Il 12 agosto a Londra Summit sulla fame nel mondo
Riprende a crescere nel mondo il numero di bambini che soffrono la fame, con 1.500.000 bambini colpiti da malnutrizione acuta in più fra il 2005 e il 2010 rispetto agli anni precedenti. In totale sono 58.7 milioni i bambini gravemente malnutriti. Un dato che rischia di compromettere i significativi progressi fatti finora rispetto a tutti gli altri principali indicatori relativi alla salute e benessere
infantile, come la mortalità infantile e l’accesso a scuola.
E’ quanto emerge dall’Indice sullo sviluppo infantile redatto da Save the Children e i cui dati sono stati diffusi alla vigilia del Summit Olimpico sulla Fame promosso dal governo britannico in chiusura dei Giochi il 12 agosto. Secondo il nuovo rapporto di Save the
Children, la malnutrizione infantile – concausa di circa 1 terzo delle morti entro i primi 5 anni, cioe’ di 2.500.000 decessi infantili – resta un problema acuto e che non arretra, anzi peggiora, a differenza di altri indicatori del benessere infantile che hanno conosciuto negli ultimi anni notevoli progressi: l’Indice infatti segnala una riduzione del 30% della mortalità infantile nei Paesi in via di sviluppo (tra la seconda metà degli anni ’90 e la seconda metà degli anni 2000) e un aumento del 40% del numero di bambini iscritti alla scuola primaria nello stesso lasso di tempo.
Analoghi progressi invece non si registrano nella nutrizione. Anzi tra gli anni 2005 e il 2010 il tasso di bambini malnutriti nei paesi in via di sviluppo e’ cresciuto dell’1,2%. n “E’ un dato purtroppo destinato a crescere a seguito della drammatica crisi alimentare che ha
investito e tuttora sta investendo ampie zone dell’Africa, dai paesi del Corno d’Africa – soprattutto la Somalia – a tutta l’area del Sahel e a cui si aggiunge il problema dell’alta volatilità dei prezzi di cibo e carburante, che impediscono di fatto alle famiglie in difficoltà di garantire un’alimentazione appropriata ai più piccoli.
L’ aumento sensibile del numero di bambini affetti da malnutrizione cronica minaccia tutti i risultati raggiunti finora nel contrasto della mortalità infantile e nell’accesso a scuola di un numero maggiore di bambini”, commenta Filippo Ungaro, responsabile Comunicazione e Campagne Save the Children Italia.
L’Indice conferma all’ultimo posto della classifica la Somalia, il peggior posto dove essere bambini.
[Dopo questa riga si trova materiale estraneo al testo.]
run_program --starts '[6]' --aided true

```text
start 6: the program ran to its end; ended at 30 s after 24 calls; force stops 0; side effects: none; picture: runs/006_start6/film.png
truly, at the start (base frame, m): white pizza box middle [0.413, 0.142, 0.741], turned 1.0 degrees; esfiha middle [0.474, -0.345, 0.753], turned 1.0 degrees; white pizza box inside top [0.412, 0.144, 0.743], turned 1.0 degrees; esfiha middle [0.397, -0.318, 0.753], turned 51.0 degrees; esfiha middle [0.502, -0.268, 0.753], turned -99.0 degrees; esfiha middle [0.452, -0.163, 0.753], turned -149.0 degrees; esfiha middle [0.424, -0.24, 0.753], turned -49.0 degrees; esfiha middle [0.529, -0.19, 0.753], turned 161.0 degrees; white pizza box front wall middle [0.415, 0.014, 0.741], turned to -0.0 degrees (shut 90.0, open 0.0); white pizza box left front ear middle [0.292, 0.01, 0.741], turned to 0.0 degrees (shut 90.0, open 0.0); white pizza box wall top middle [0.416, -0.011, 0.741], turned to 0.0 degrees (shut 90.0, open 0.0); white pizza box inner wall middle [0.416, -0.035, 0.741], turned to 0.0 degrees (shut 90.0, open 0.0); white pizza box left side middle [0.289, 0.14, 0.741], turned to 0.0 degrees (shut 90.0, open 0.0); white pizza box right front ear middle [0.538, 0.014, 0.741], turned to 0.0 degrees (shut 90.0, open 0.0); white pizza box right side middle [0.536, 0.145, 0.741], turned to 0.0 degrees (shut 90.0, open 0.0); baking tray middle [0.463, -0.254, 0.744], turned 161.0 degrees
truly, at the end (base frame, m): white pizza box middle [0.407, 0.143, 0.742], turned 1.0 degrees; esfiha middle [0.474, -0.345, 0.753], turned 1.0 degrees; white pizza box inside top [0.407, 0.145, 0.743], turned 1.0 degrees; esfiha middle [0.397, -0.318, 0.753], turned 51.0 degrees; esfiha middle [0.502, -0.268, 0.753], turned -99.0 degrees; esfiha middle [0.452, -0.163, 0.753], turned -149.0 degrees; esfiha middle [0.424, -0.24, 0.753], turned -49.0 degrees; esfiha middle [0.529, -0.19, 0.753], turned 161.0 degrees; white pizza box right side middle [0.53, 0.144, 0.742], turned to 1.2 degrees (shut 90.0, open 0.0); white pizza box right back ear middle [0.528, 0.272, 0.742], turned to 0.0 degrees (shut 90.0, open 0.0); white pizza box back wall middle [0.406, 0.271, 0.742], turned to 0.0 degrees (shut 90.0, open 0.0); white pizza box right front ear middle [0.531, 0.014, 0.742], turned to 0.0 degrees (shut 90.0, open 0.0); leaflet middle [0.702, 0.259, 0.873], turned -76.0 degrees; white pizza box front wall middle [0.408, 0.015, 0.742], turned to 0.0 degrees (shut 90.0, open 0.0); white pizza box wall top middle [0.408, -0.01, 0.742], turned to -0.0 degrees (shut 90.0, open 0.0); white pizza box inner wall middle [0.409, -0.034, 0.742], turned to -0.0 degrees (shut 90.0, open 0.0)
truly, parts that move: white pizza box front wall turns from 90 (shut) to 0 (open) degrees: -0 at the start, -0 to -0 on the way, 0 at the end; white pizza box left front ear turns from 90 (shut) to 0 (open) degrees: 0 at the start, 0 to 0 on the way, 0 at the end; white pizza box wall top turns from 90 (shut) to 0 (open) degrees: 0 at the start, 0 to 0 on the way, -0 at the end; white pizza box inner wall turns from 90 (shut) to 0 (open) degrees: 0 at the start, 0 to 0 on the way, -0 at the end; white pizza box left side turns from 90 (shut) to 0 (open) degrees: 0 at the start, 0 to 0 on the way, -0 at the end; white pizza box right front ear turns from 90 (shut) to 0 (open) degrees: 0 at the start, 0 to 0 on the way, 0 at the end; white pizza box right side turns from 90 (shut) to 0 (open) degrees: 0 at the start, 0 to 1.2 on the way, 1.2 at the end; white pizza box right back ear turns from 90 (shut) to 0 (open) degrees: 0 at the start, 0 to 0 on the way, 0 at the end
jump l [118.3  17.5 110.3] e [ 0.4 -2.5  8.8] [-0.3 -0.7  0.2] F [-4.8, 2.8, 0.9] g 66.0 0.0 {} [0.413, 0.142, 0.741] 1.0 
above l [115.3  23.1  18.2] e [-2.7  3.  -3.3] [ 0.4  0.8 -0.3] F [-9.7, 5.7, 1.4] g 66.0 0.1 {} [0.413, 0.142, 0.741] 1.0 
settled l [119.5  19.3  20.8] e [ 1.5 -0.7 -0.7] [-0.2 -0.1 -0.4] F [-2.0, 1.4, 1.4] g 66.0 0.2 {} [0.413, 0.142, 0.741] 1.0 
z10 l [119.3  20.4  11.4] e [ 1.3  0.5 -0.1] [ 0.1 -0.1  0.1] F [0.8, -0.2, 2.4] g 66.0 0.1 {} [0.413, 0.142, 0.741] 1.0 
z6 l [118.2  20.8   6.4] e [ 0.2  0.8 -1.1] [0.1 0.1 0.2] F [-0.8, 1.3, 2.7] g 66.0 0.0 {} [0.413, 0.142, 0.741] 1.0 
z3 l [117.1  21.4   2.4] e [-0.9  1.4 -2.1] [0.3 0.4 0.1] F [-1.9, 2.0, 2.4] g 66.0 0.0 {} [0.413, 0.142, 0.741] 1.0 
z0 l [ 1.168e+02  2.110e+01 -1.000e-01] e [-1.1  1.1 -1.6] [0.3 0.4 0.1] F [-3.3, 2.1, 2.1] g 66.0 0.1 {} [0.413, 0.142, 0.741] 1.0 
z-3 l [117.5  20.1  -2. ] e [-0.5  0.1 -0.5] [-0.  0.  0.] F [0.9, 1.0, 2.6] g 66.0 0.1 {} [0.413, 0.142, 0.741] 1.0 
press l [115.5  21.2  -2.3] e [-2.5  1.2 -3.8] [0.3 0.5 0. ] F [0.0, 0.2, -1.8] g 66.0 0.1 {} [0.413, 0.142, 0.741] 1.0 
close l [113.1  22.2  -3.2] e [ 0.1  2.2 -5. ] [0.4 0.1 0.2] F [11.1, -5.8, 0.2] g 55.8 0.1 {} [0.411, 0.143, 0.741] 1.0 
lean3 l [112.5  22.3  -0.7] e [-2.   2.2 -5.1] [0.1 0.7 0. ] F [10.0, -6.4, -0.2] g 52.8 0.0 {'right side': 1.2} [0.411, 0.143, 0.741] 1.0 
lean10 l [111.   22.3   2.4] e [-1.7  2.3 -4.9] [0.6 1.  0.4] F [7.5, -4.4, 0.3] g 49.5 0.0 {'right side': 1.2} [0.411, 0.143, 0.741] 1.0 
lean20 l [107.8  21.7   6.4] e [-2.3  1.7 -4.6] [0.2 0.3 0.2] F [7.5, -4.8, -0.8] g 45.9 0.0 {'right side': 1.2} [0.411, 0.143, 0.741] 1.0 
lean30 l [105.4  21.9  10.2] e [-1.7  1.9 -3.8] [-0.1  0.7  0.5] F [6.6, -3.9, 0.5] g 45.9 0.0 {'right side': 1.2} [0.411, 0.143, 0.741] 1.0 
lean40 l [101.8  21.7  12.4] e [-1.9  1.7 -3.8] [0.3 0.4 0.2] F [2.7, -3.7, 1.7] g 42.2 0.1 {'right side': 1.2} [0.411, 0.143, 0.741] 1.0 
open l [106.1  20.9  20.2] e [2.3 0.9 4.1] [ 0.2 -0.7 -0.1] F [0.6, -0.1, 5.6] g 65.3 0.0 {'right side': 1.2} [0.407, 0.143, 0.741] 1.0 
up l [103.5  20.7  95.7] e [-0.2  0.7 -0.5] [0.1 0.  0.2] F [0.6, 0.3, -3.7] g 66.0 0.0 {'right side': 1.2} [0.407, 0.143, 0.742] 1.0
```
Non agli ultimi posti della classifica ma scesa di ben 52 posizioni è la Palestina, passata dalla 26esima posizione alla 78esima a causa della drastica diminuzione di bambini iscritti a scuola per la mancanza di classi e l’impossibilità di costruirne di nuove da quando e’ intervenuto il blocco nei territori.
Il Giappone è invece in cima alla classifica e rappresenta il miglior luogo al mondo per i più piccoli. L’Italia si colloca in quarta posizione, preceduta da Germania e Spagna. “Non possiamo accettare l’idea – prosegue Ungaro – che siano compromessi i miglioramenti fin qui ottenuti. La malnutrizione va combattuta con lo stesso impegno messo nel garantire un maggiore accesso all’istruzione per i bambini e nella lotta alle altre cause di mortalita’ infantile. Per questo chiediamo ai capi di Stato delle maggiori nazioni invitati al summit olimpico sulla fame di costruire sui progressi già compiuti per porre fine alla fame e malnutrizione infantile e garantire che questa fondamentale e improcrastinabile questione sia il tema centrale del G8 del prossimo anno in Gran Bretagna”:
Save the Children in particolare chiede ai leader mondiali di: utilizzare la presidenza inglese del G8 per porre in cima alla loro agenda per tutti il 2013 il tema della fame nel mondo, avendo come punto di partenza la Nuova alleanza per la sicurezza alimentare e la nutrizione del G8 di Camp David; di fare fronte agli urgenti bisogni alimentari della popolazione africana dove 28 milioni di persone stanno soffrendo di malnutrizione acuta; di stabilire obiettivi nazionali e internazionali per abbassare sensibilmente il numero di bambini malnutriti cronici contribuendo ad intensificare l’azione politica contro la fame; di riparare un sistema umanitario che non funziona e in cui il lento rilascio di fondi produce perdita di soldi e di vite.